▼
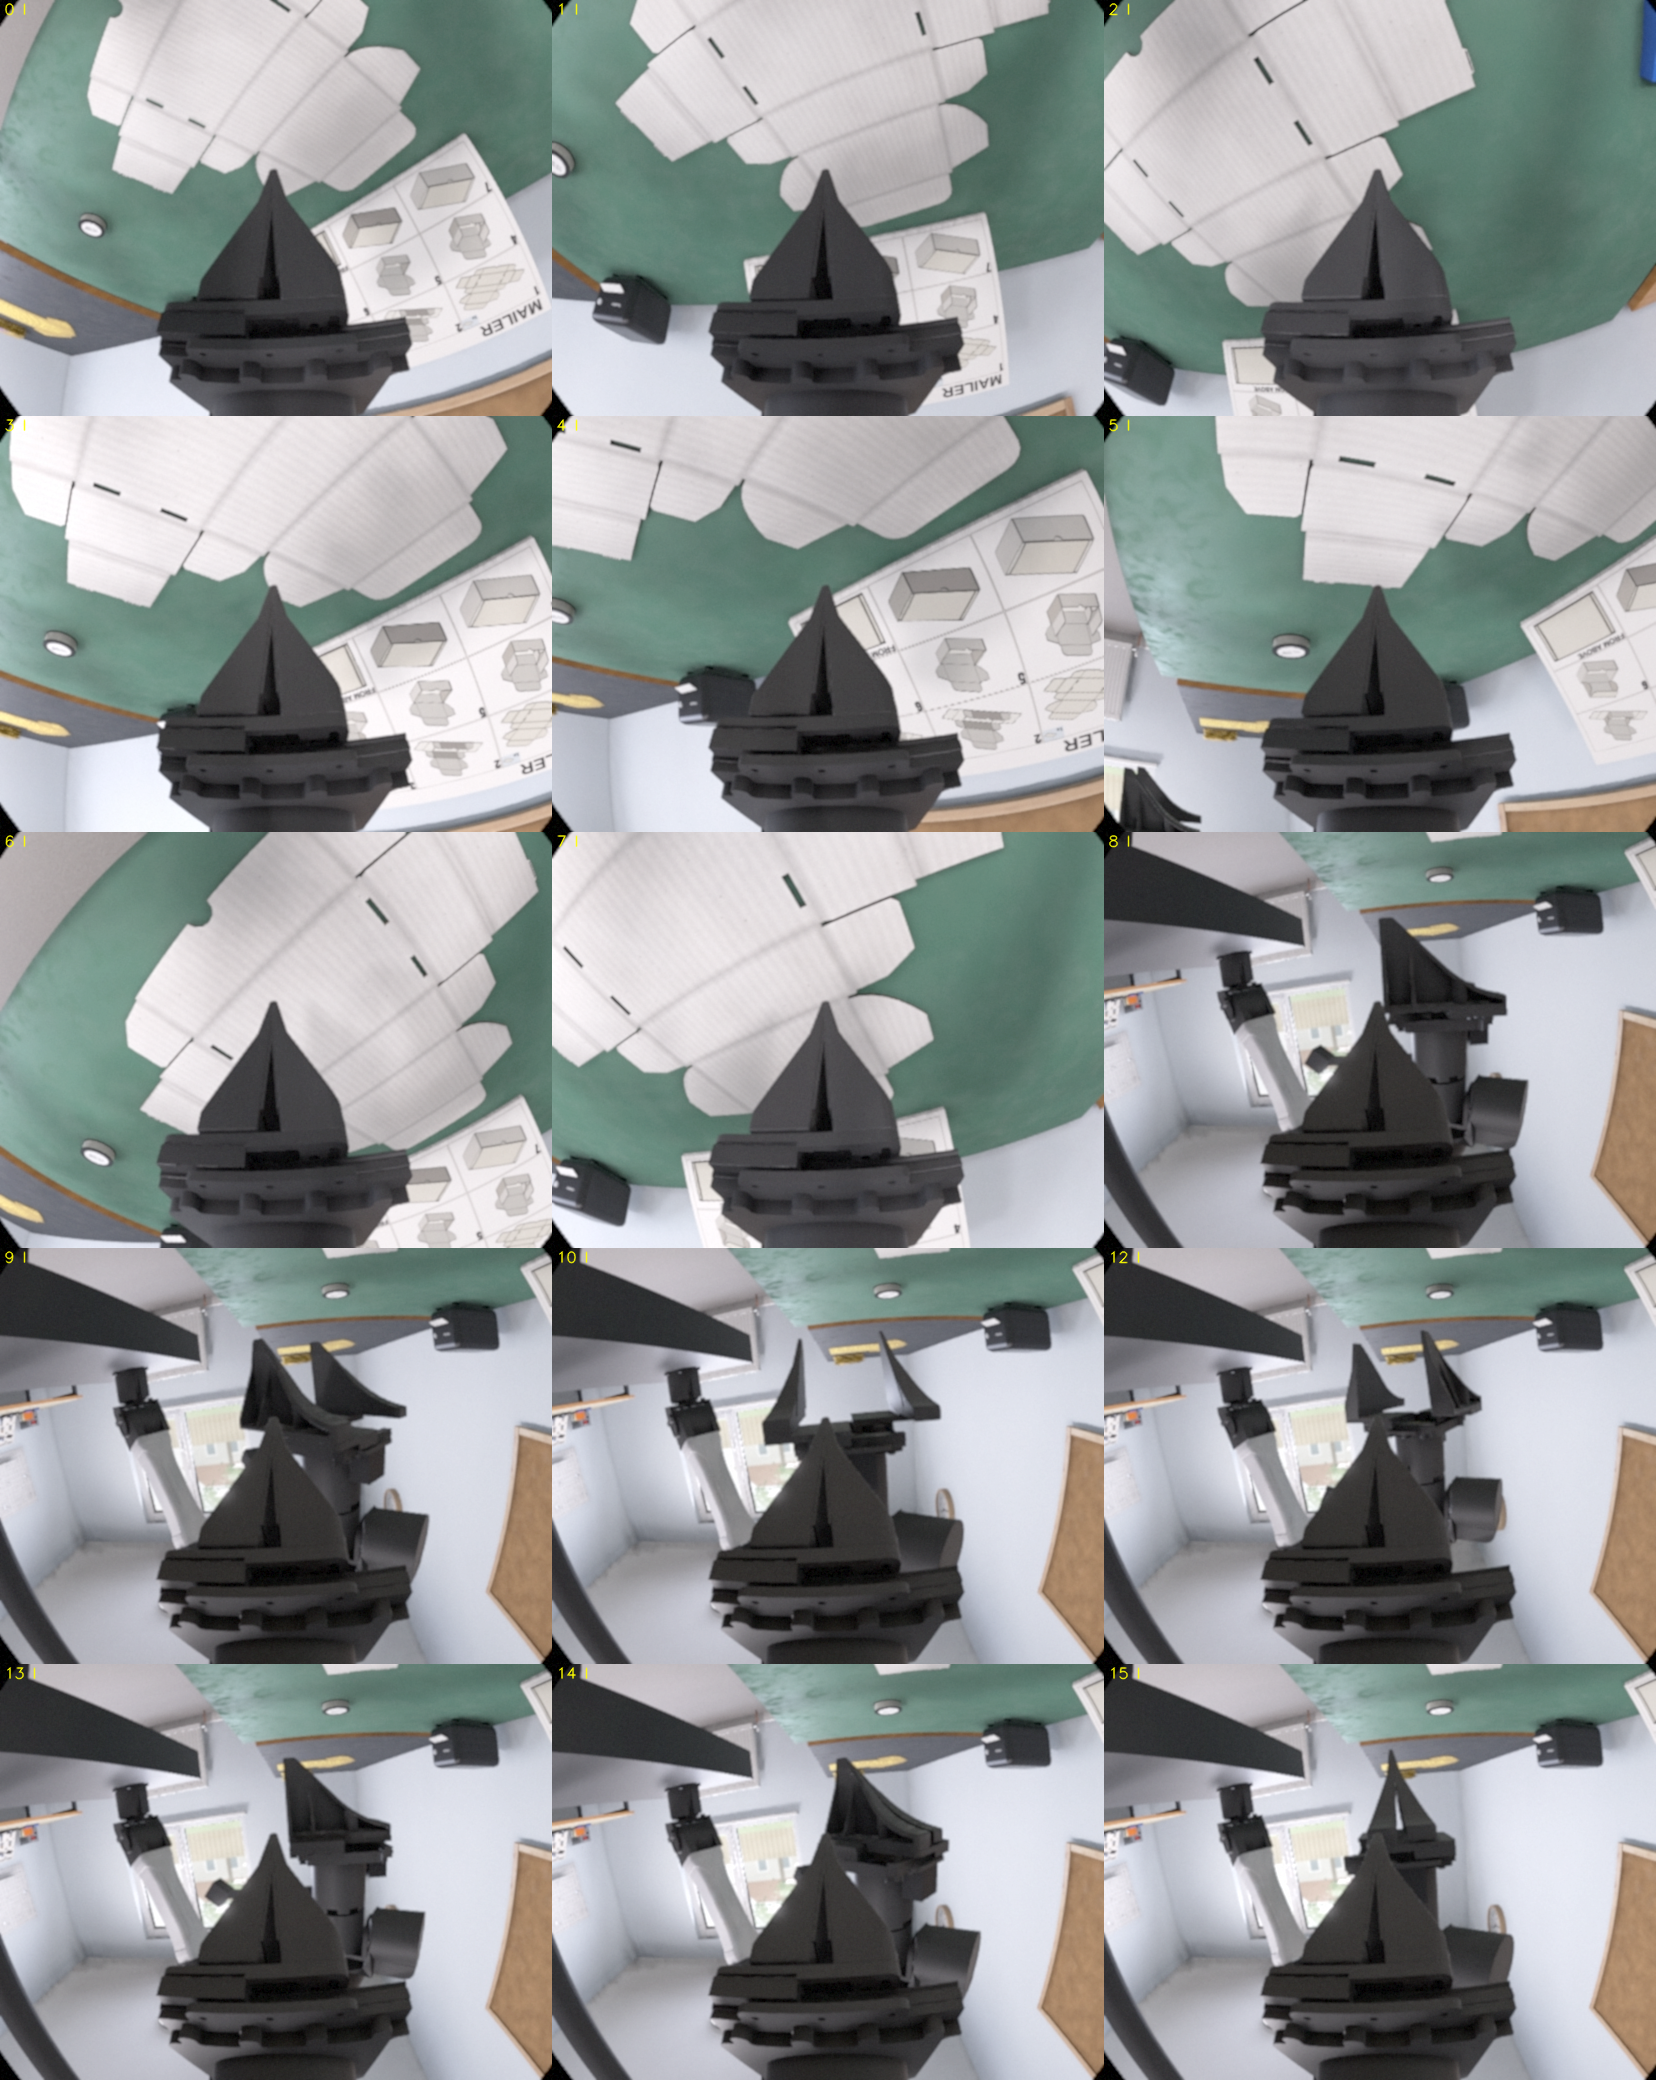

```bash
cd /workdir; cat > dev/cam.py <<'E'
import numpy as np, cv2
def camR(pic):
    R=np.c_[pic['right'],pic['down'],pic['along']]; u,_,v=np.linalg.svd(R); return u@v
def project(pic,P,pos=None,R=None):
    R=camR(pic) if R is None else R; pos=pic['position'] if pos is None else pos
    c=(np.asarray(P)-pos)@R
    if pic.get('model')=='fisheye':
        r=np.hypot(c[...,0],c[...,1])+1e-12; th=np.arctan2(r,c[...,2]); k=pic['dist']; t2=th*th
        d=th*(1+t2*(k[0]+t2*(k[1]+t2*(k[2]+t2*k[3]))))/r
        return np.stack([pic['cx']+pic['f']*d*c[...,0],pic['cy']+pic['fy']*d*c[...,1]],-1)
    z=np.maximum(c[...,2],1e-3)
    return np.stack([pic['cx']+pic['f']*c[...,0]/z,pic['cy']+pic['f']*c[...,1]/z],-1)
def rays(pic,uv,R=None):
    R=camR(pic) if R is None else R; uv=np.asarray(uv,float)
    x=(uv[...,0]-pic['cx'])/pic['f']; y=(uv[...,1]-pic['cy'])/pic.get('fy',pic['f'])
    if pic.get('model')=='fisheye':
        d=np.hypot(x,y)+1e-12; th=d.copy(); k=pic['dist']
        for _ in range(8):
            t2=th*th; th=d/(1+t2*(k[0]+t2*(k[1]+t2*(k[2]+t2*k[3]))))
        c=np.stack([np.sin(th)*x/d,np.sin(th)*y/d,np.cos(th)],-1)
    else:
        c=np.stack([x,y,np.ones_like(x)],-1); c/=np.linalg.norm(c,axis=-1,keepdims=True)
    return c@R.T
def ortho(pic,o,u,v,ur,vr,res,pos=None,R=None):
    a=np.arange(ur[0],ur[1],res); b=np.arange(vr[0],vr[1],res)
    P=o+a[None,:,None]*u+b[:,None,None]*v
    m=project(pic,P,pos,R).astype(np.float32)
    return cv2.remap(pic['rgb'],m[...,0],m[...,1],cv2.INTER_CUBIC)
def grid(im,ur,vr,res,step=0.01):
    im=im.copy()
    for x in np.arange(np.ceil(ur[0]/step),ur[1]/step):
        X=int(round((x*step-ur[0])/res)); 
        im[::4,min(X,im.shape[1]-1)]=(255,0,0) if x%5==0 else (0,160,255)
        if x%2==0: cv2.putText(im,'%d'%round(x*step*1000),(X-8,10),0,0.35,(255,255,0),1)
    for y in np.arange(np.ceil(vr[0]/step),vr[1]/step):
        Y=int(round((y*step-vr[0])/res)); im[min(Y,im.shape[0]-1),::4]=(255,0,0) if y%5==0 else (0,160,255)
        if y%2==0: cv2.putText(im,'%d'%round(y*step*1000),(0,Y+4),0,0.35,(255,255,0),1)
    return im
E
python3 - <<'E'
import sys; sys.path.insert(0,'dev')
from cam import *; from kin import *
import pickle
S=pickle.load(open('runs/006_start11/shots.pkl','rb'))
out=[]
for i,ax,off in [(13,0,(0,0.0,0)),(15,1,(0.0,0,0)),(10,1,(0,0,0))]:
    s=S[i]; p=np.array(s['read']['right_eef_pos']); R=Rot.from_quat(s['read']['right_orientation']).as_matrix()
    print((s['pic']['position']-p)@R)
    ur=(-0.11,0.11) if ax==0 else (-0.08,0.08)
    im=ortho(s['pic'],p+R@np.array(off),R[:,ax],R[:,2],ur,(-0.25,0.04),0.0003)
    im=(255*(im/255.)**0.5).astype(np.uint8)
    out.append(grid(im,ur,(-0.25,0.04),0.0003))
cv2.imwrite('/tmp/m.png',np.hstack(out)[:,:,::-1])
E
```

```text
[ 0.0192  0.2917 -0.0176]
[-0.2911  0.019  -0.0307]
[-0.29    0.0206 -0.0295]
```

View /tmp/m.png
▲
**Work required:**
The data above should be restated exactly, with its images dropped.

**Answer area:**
```bash
cd /workdir; cat > dev/cam.py <<'E'
import numpy as np, cv2
def camR(pic):
    R=np.c_[pic['right'],pic['down'],pic['along']]; u,_,v=np.linalg.svd(R); return u@v
def project(pic,P,pos=None,R=None):
    R=camR(pic) if R is None else R; pos=pic['position'] if pos is None else pos
    c=(np.asarray(P)-pos)@R
    if pic.get('model')=='fisheye':
        r=np.hypot(c[...,0],c[...,1])+1e-12; th=np.arctan2(r,c[...,2]); k=pic['dist']; t2=th*th
        d=th*(1+t2*(k[0]+t2*(k[1]+t2*(k[2]+t2*k[3]))))/r
        return np.stack([pic['cx']+pic['f']*d*c[...,0],pic['cy']+pic['fy']*d*c[...,1]],-1)
    z=np.maximum(c[...,2],1e-3)
    return np.stack([pic['cx']+pic['f']*c[...,0]/z,pic['cy']+pic['f']*c[...,1]/z],-1)
def rays(pic,uv,R=None):
    R=camR(pic) if R is None else R; uv=np.asarray(uv,float)
    x=(uv[...,0]-pic['cx'])/pic['f']; y=(uv[...,1]-pic['cy'])/pic.get('fy',pic['f'])
    if pic.get('model')=='fisheye':
        d=np.hypot(x,y)+1e-12; th=d.copy(); k=pic['dist']
        for _ in range(8):
            t2=th*th; th=d/(1+t2*(k[0]+t2*(k[1]+t2*(k[2]+t2*k[3]))))
        c=np.stack([np.sin(th)*x/d,np.sin(th)*y/d,np.cos(th)],-1)
    else:
        c=np.stack([x,y,np.ones_like(x)],-1); c/=np.linalg.norm(c,axis=-1,keepdims=True)
    return c@R.T
def ortho(pic,o,u,v,ur,vr,res,pos=None,R=None):
    a=np.arange(ur[0],ur[1],res); b=np.arange(vr[0],vr[1],res)
    P=o+a[None,:,None]*u+b[:,None,None]*v
    m=project(pic,P,pos,R).astype(np.float32)
    return cv2.remap(pic['rgb'],m[...,0],m[...,1],cv2.INTER_CUBIC)
def grid(im,ur,vr,res,step=0.01):
    im=im.copy()
    for x in np.arange(np.ceil(ur[0]/step),ur[1]/step):
        X=int(round((x*step-ur[0])/res)); 
        im[::4,min(X,im.shape[1]-1)]=(255,0,0) if x%5==0 else (0,160,255)
        if x%2==0: cv2.putText(im,'%d'%round(x*step*1000),(X-8,10),0,0.35,(255,255,0),1)
    for y in np.arange(np.ceil(vr[0]/step),vr[1]/step):
        Y=int(round((y*step-vr[0])/res)); im[min(Y,im.shape[0]-1),::4]=(255,0,0) if y%5==0 else (0,160,255)
        if y%2==0: cv2.putText(im,'%d'%round(y*step*1000),(0,Y+4),0,0.35,(255,255,0),1)
    return im
E
python3 - <<'E'
import sys; sys.path.insert(0,'dev')
from cam import *; from kin import *
import pickle
S=pickle.load(open('runs/006_start11/shots.pkl','rb'))
out=[]
for i,ax,off in [(13,0,(0,0.0,0)),(15,1,(0.0,0,0)),(10,1,(0,0,0))]:
    s=S[i]; p=np.array(s['read']['right_eef_pos']); R=Rot.from_quat(s['read']['right_orientation']).as_matrix()
    print((s['pic']['position']-p)@R)
    ur=(-0.11,0.11) if ax==0 else (-0.08,0.08)
    im=ortho(s['pic'],p+R@np.array(off),R[:,ax],R[:,2],ur,(-0.25,0.04),0.0003)
    im=(255*(im/255.)**0.5).astype(np.uint8)
    out.append(grid(im,ur,(-0.25,0.04),0.0003))
cv2.imwrite('/tmp/m.png',np.hstack(out)[:,:,::-1])
E
```

```text
[ 0.0192  0.2917 -0.0176]
[-0.2911  0.019  -0.0307]
[-0.29    0.0206 -0.0295]
```

View /tmp/m.png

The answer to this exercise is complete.